CHICAGO -- Supermarket retailers should focus on retaining good employees rather than complaining about the tight labor market, a consultant and author told a seminar at the Food Marketing Institute's annual convention here earlier this month.
"We don't have a labor crisis," said Jim Sullivan, an Appleton, Wis.-based hospitality industry expert who specializes in employee retention and customer service issues. "We have a turnover problem."
Sullivan began his career 27 years ago in the food-service industry, and helped develop two major casual restaurant chains worldwide. His consulting firm has served a number of major corporations, including supermarket companies such as Albertson's, Kroger Co. and Safeway. He is the author of "Mind Your Own Business" (Lebhar-Friedman Books, 1999).
His presentation, which focused on building employee and customer loyalty, was based on Harvard Business School research and Walt Disney Co. programs.
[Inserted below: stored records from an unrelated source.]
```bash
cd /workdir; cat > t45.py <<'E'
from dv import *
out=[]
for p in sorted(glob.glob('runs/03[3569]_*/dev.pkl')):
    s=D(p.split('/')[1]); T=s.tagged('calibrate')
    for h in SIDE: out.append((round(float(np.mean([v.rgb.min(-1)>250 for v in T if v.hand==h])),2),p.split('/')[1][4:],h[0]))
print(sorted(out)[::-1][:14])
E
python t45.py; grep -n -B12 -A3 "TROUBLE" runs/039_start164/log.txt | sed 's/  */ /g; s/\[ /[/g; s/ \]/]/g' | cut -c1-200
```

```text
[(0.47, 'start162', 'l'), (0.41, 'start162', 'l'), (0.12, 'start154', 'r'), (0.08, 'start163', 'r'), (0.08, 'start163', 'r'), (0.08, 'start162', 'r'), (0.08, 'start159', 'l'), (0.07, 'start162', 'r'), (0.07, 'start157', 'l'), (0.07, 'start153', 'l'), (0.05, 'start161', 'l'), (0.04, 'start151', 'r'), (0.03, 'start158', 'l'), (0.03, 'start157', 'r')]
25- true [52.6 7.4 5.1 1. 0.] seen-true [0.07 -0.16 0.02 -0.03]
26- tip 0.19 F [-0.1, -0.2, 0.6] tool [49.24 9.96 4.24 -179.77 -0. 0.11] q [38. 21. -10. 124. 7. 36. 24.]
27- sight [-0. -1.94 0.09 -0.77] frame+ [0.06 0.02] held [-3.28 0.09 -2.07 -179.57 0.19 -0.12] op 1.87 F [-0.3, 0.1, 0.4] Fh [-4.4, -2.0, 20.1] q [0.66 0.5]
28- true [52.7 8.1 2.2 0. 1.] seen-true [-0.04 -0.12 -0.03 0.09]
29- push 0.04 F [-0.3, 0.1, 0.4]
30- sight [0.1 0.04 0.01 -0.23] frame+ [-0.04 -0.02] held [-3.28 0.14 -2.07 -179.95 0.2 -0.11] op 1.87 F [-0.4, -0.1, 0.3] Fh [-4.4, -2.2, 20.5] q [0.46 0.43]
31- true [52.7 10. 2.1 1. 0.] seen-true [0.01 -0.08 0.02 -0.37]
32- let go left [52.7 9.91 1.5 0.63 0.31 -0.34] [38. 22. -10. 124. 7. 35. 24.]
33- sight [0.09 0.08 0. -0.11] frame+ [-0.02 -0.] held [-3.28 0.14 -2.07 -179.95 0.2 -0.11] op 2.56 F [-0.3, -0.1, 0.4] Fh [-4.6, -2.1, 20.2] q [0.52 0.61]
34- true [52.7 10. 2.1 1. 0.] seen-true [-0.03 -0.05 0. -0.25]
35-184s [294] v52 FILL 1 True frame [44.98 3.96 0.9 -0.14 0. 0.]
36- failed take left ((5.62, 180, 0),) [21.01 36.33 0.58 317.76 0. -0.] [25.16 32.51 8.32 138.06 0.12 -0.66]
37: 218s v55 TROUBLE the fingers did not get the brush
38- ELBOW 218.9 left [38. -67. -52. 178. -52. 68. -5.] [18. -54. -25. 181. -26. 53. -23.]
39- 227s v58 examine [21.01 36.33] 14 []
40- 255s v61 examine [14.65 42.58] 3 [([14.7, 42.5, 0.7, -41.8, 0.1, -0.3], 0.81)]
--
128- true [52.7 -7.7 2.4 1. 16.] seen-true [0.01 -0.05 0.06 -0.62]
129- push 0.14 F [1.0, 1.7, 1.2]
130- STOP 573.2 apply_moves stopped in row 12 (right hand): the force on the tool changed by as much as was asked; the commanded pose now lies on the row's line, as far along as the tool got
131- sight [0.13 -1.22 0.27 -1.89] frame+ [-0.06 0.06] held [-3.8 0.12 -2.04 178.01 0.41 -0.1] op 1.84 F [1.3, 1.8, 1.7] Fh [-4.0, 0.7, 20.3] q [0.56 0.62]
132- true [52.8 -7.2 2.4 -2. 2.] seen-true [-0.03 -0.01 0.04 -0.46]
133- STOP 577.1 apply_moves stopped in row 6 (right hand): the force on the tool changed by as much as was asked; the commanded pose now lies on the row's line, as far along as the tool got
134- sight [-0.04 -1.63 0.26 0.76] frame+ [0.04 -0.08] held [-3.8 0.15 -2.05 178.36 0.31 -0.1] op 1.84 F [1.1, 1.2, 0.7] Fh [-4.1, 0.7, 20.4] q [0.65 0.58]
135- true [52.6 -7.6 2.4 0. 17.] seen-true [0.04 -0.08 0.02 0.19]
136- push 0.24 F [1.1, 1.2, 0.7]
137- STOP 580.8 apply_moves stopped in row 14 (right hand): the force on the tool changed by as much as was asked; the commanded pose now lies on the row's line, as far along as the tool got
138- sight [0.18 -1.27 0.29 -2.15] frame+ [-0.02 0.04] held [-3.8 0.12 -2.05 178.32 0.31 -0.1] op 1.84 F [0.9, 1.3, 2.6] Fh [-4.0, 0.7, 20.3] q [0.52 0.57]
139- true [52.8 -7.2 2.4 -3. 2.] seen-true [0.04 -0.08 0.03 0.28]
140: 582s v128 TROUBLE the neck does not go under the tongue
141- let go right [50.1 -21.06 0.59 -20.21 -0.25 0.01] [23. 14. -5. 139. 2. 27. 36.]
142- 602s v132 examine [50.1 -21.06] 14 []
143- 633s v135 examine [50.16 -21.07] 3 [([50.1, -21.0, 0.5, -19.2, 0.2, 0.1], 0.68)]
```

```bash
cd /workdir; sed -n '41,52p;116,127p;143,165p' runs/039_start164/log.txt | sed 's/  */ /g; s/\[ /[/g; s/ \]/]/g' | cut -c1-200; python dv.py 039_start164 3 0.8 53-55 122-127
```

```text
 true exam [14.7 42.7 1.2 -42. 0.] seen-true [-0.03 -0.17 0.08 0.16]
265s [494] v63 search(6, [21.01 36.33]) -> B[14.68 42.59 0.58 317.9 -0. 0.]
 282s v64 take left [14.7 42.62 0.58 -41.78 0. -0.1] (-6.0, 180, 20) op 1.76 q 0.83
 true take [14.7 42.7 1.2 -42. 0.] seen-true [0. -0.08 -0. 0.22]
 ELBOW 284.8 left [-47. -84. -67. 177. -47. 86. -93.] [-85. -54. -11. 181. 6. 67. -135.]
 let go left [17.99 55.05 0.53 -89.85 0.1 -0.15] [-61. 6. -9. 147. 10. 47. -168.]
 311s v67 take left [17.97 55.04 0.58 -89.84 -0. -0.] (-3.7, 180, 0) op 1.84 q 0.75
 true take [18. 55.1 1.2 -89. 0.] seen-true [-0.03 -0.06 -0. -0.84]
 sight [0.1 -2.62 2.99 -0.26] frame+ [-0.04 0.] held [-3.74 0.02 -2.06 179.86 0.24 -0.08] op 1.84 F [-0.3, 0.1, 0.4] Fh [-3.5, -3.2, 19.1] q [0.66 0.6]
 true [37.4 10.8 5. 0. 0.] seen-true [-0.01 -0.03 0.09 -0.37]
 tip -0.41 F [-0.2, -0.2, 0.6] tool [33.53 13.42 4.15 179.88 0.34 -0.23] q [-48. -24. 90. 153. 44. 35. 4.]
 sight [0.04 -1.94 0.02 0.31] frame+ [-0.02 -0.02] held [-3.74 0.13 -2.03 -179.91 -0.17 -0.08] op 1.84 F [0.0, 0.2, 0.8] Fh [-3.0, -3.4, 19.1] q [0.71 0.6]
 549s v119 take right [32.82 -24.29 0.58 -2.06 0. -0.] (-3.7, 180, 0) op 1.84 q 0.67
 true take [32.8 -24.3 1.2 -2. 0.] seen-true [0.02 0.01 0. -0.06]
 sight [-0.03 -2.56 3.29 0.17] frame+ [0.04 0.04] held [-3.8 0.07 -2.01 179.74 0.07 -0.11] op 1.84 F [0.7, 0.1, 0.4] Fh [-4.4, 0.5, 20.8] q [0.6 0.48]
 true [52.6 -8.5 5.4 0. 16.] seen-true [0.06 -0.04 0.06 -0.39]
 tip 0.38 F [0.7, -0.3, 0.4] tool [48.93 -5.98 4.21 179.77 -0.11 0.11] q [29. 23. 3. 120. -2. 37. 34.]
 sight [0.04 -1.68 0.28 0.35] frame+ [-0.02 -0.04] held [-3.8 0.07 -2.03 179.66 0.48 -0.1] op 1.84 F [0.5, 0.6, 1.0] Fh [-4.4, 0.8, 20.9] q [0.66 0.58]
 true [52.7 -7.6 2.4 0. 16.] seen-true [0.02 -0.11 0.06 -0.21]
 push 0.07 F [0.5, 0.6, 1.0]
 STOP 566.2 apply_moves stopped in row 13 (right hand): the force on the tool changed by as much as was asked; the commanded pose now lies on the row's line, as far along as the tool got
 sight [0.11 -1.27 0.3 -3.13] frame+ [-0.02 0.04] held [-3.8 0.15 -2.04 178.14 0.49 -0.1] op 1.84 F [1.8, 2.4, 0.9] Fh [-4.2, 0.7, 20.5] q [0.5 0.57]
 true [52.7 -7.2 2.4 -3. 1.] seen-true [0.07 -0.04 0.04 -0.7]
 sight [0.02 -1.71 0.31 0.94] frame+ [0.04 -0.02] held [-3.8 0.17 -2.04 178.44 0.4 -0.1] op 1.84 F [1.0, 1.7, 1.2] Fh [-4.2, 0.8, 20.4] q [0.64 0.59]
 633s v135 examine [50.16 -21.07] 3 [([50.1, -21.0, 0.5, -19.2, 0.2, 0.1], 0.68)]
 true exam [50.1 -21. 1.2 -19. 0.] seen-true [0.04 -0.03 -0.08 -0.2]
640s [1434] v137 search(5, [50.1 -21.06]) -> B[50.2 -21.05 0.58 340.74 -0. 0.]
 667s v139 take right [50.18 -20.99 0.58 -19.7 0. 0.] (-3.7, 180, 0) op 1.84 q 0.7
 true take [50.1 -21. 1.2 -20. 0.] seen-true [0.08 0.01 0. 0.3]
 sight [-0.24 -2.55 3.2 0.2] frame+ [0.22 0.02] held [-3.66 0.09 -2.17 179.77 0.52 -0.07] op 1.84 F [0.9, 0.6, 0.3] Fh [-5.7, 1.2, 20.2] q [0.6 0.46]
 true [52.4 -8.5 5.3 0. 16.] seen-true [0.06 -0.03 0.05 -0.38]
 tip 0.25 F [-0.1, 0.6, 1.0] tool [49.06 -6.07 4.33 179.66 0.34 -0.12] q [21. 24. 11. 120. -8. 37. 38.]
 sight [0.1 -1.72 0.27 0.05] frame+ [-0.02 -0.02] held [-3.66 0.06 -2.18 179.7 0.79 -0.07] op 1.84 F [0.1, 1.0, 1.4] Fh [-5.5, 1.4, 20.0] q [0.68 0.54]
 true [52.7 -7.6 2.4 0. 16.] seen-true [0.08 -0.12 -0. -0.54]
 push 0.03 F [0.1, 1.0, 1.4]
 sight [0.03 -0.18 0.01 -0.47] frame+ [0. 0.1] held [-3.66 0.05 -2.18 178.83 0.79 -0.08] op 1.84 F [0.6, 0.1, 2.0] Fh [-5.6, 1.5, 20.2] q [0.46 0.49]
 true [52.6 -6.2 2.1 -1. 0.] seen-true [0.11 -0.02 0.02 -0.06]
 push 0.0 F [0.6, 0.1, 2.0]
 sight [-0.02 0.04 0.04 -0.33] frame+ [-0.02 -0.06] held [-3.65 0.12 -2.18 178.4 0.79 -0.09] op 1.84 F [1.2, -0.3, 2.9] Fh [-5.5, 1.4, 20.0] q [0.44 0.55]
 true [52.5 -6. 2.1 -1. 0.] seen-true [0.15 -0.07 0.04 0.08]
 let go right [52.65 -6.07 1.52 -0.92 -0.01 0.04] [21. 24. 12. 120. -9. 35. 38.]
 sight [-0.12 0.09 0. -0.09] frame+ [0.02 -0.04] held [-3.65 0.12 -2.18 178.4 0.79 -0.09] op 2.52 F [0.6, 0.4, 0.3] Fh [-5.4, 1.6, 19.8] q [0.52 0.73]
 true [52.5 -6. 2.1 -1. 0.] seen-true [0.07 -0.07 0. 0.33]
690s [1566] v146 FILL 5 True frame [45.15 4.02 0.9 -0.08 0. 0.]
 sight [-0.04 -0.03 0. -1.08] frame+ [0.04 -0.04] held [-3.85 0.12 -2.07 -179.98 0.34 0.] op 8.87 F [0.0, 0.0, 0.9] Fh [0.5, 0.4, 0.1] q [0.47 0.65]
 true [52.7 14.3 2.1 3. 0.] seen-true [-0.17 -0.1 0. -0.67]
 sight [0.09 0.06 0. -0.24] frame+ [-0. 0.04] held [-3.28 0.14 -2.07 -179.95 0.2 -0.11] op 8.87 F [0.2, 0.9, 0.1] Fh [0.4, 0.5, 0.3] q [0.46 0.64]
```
Sullivan suggested employees, not customers, should be at the top of a manager's list of people to please. "I don't believe the customer's always right," he said.
Employees deserve to be treated as well as customers, he said, noting it's extremely important for managers to let workers know when they're doing something right.
"You never overappreciate people," Sullivan said.
Employee loyalty falls into three categories, according to Sullivan. A quarter of workers are in the "zone of affection," meaning they love the company. About 55% of employees are in the "zone of indifference." The remaining 20% are in the "zone of defection."
Bosses tend to pay closest attention to the unhappy workers in the final category and sometimes forget about the loyal employees, Sullivan said.
"None of us have ever been overappreciated," he said.
From a financial standpoint, it's in a company's interests to keep good workers. Losing one employee costs a company more than $5,000 in lost time, advertising, retraining and business, Sullivan estimated.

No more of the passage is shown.